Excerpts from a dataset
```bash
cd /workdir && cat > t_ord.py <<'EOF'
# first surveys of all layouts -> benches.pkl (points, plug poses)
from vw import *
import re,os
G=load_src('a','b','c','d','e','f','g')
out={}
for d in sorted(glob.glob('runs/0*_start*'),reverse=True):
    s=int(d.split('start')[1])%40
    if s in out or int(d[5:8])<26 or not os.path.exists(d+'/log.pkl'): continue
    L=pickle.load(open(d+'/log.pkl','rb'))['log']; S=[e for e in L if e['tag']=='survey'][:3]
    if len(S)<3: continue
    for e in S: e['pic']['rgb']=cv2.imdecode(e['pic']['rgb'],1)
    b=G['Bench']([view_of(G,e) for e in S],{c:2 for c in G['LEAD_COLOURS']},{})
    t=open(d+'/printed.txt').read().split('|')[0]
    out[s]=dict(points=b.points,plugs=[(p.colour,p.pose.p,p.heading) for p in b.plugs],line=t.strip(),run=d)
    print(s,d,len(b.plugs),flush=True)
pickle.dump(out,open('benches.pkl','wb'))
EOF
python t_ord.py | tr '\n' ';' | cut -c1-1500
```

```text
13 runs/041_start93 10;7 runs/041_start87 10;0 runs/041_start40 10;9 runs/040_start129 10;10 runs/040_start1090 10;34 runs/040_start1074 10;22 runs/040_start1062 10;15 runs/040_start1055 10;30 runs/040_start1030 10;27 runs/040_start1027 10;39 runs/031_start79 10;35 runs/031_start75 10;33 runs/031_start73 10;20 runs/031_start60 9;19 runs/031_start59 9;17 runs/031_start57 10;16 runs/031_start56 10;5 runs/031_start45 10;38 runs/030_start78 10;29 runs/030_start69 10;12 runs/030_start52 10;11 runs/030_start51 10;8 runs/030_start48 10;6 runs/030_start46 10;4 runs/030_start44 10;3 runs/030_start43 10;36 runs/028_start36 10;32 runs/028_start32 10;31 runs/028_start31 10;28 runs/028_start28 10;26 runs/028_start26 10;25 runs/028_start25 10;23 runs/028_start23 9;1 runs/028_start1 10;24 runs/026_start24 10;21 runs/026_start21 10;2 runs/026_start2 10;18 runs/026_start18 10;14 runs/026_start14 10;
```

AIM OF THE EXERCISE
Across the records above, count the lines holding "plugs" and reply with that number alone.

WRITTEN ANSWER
2